En conclusión, lo que el republicanismo aporta a la teoría y la práctica políticas de hoy no es un programa de acción, sino un enfoque normativo que puede orientar la respuesta a la actual privatización de la vida pública y al desplazamiento de lo político en el control de la sociedad, por medio de la recuperación de la ciudadanía que delibera y actúa conjuntamente en el espacio público.
* Artículo de Javier Peña Echevarría aparecido en la revista Disenso nº 43, Abril de 2004.
[1] Entre ellos J.G.A. Pocock: The Machiavellian Moment: Florentine Political Theory and the Atlantic Republican Tradition, Princenton, NJ, Princenton University Press, 1977 (traducción española en Madrid, Tecnos, 2002), así como Virtue, Commerce and History, Cambridge, Cambridge University Press, 1975, y Q Skinner, Los fundamentos del pensamiento politico moderno, México, FCE, 1985, “The republican idea of political liberty” en Bock, G., Skinner, Q. y Viroli, M: Machiavelli and Republicanism, Cambridge, Cambridge U.P. 1990 y Liberty before Liberalism, Cambridge, Cambridge U.P. 1998
[2] Ha tenido particular resonancia la obra de Philip Pettit: Republicanismo. Una teoría sobre la libertad y el gobierno, Barcelona, Paidós, 1999 (traducción de A. Doménech).
[3] También el liberalismo es una tradición plural; aquí me referiré igualmente a un “núcleo típico”.
[4] La referencia típica es I. Berlin: Two Concepts of Liberty, Oxford , Oxford University Press, 1958. Versión en español en Cuatro ensayos sobre la libertad, Madrid, Alianza, 1988, pp. 187-224.
[5] Esta sustitución de la virtud por las instituciones caracterizaba a la república de Venecia (Pocock) y al modelo de controles mutuos y equilibrios concebido por Madison (El Federalista, nº 51), en el que ambiciones e intereses deben contrarrestarse mutuamente.
[6] Las políticas sociales, la defensa del medio ambiente, el disfrute garantizado de los derechos individuales, no pueden desarrollarse sin la colaboración activa de los ciudadanos. Y el repliegue de los ciudadanos a lo privado impide articular repuestas ante la invasión de los poderes privados sin control.
[7] Ya Tocqueville advertía que los individuos egoístas modernos, replegados en su interés individual, “para velar mejor por lo que ellos llaman sus asuntos, descuidan el principal, que es seguir siendo dueños de sí mismos” (La democracia en América, Madrid, Alianza, 1980, volumen 2, p.122)

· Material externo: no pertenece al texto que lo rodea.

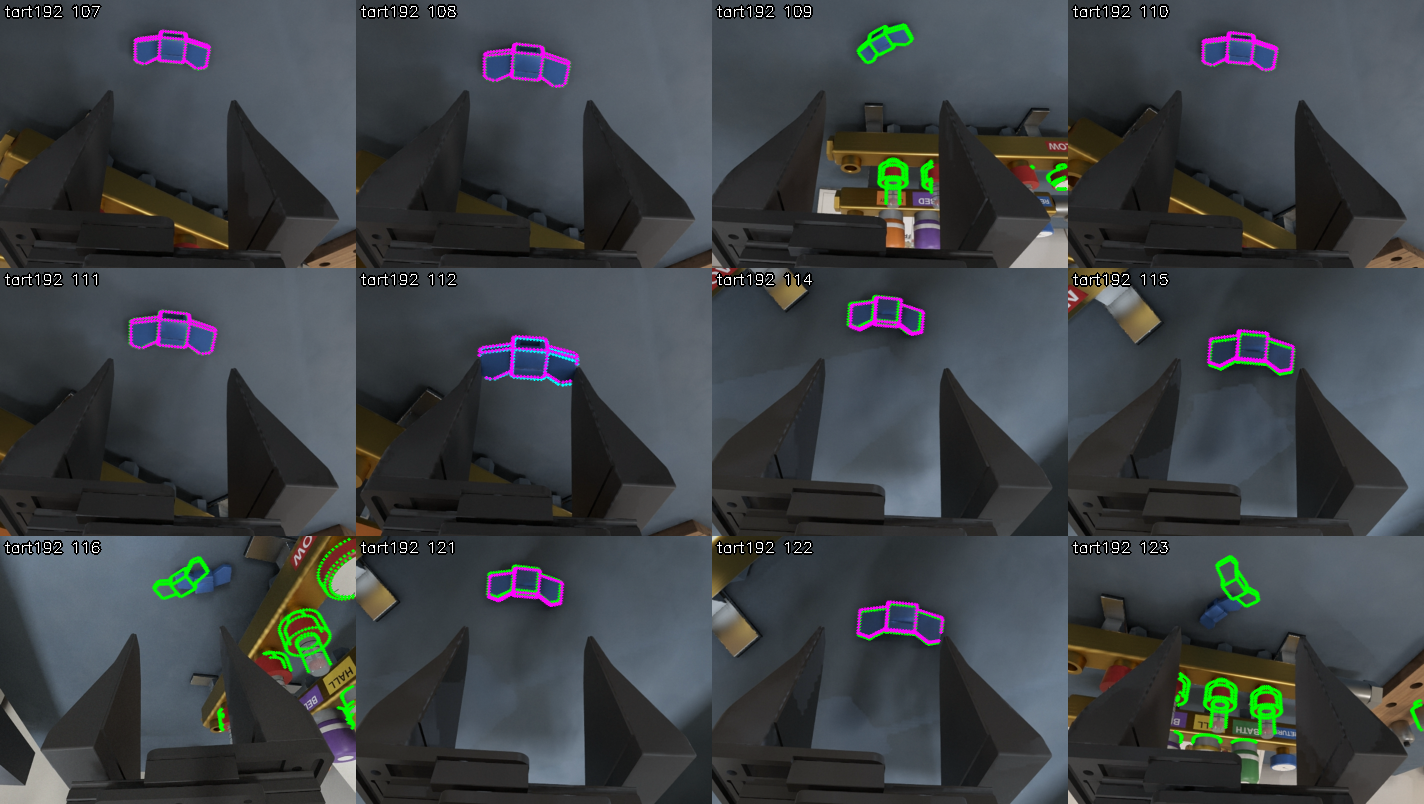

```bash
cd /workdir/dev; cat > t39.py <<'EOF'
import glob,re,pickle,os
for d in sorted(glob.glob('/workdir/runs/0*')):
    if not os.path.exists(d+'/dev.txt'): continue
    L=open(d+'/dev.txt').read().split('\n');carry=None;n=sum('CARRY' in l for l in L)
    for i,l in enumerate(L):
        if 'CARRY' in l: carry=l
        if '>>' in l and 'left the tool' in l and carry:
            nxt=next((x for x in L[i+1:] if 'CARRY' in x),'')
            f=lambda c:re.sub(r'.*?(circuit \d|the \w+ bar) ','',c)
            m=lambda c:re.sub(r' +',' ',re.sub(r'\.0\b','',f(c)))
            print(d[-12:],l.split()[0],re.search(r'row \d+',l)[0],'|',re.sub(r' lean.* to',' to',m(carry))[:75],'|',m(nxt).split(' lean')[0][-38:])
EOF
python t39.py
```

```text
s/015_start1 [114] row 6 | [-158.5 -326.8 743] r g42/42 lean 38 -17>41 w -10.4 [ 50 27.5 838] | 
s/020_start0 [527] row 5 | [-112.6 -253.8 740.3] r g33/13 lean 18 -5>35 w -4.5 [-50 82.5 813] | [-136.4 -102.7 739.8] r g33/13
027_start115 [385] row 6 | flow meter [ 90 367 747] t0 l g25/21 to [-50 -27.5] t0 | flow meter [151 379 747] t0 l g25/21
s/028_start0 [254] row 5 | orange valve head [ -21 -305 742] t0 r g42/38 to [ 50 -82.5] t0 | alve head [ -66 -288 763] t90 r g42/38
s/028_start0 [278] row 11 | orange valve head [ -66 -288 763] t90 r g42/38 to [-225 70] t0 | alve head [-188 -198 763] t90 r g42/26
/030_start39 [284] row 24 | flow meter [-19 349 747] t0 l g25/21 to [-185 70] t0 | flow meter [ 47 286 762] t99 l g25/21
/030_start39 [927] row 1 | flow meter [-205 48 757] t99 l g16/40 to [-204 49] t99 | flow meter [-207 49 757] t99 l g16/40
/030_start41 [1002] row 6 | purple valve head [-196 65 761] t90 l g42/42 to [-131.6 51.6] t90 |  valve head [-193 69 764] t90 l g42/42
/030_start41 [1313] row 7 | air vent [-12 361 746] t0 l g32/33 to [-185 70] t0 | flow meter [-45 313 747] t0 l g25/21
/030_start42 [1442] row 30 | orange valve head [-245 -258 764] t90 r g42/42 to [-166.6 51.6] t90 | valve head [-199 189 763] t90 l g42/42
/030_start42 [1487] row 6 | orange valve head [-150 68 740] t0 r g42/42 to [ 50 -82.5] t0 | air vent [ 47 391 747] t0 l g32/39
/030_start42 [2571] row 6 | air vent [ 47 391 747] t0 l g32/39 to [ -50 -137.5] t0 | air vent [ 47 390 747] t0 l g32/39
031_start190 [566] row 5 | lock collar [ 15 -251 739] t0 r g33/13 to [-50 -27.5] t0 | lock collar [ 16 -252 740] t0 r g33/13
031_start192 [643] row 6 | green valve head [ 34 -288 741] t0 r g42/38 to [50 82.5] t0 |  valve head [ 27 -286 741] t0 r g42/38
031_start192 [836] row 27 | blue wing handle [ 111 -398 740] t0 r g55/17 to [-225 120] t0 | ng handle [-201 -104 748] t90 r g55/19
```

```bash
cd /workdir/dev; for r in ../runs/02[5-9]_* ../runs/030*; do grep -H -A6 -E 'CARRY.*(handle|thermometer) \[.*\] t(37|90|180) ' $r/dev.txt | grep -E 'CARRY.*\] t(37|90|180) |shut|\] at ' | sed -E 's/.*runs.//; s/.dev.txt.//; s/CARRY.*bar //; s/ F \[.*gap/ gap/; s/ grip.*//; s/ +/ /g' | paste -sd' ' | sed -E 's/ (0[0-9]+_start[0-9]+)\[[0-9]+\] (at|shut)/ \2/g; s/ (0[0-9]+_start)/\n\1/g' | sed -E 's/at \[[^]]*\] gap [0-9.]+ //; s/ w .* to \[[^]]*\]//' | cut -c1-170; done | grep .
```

[8] Cf. Domènech, A. (2002): “Individuo, comunidad, ciudadanía” en Rubio-Carracedo, J.; Rosales, J.M.; Toscano, M. (eds.): Retos pendientes en ética y política. Madrid, Trotta, así como Ovejero, F.: La libertad inhóspita. Barcelona, Paidós, 2002.
[9] Ciertamente, pensadores usualmente considerados comunitaristas, como Sandel o Taylor, se consideran a sí mismos republicanos.